If $S$ is a non-empty finite set with $k$ elements, then the number of one-to-one functions from $S$ onto $S$ is:
• $k!$
• $k^2$
• $k^k$
• $2^k$
• $2^{k+1}$
The answer is $k!$. Suppose our set only consisted of {1,2,3}. A function can be defined as a set of tuples that maps each element of the set to another element in the set (since we're looking at functions from $S$ to $S$). E.g. $f$ could be the function {(1,2), (2,3), (3,1)}. The left element in the tuple is an input to the function, the right element is an output. Note that we will always have three tuples in our function set, with the left element in each tuple being 1, 2, and 3 respectively.

So the question is: how many unique functions can we create by changing the numbers in the tuples? Well, we know the function is one to one, so we know that if our function was {(1, x), (2, y), (3, z)}, x, y, and z have to be different.
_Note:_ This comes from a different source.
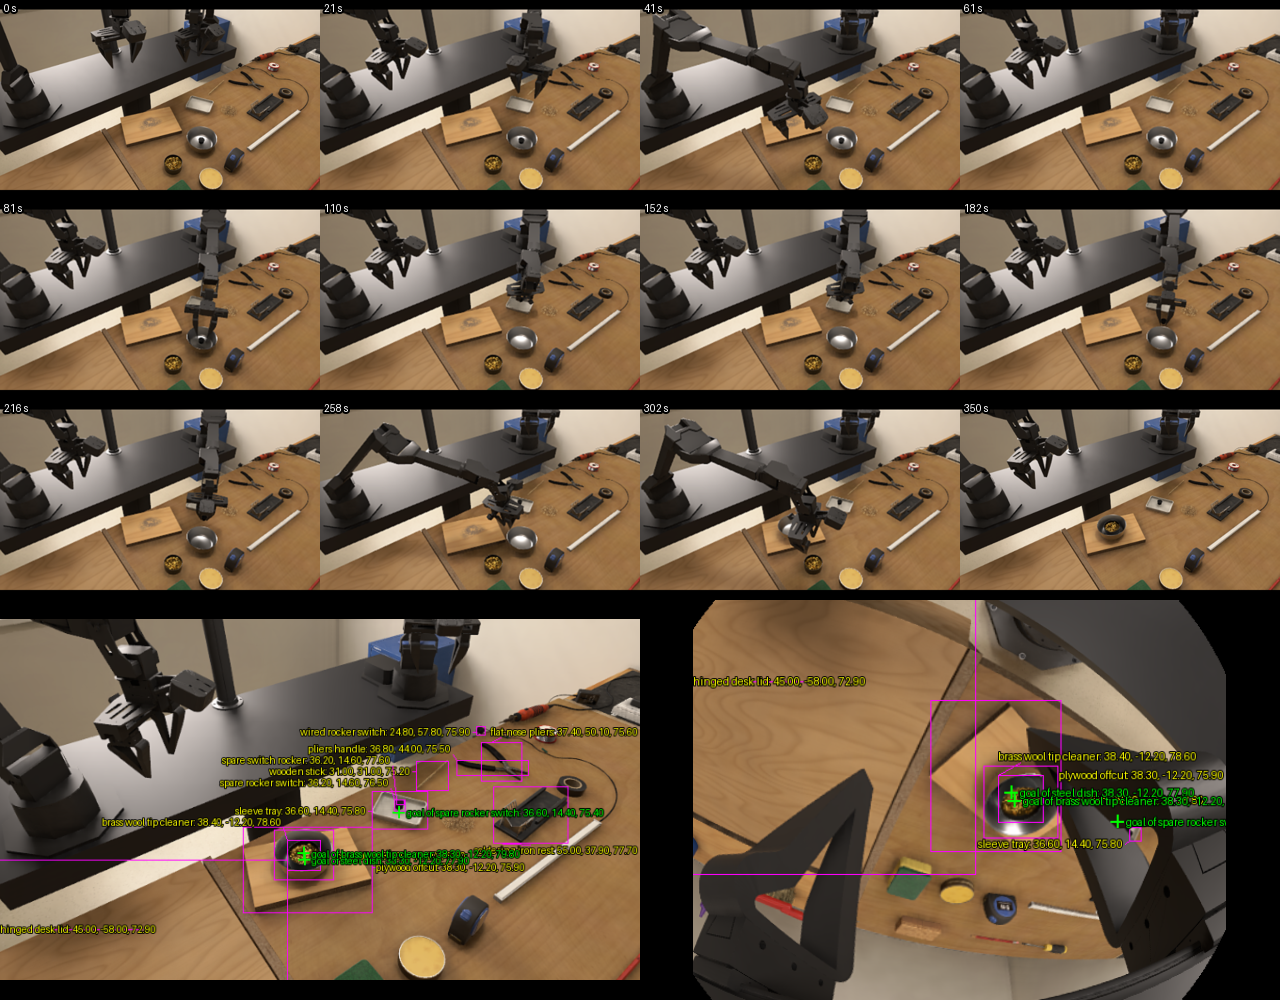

If we take our example function and choose in the order x, y, z, there are 3 choices for x (out of {1, 2, 3}), 2 choices for y (out of {1, 3}) and only one choice for z (only {1} is left). So the total number of possible functions we could have had is: $3!=3\cdot2\cdot1=6.$ Thus, for a non-empty finite set with $k$ elements, then the number of one-to-one functions from $S$ onto $S$ is $k!$.

What if we didn't require the functions to be one-to-one? Which of the answers would it be?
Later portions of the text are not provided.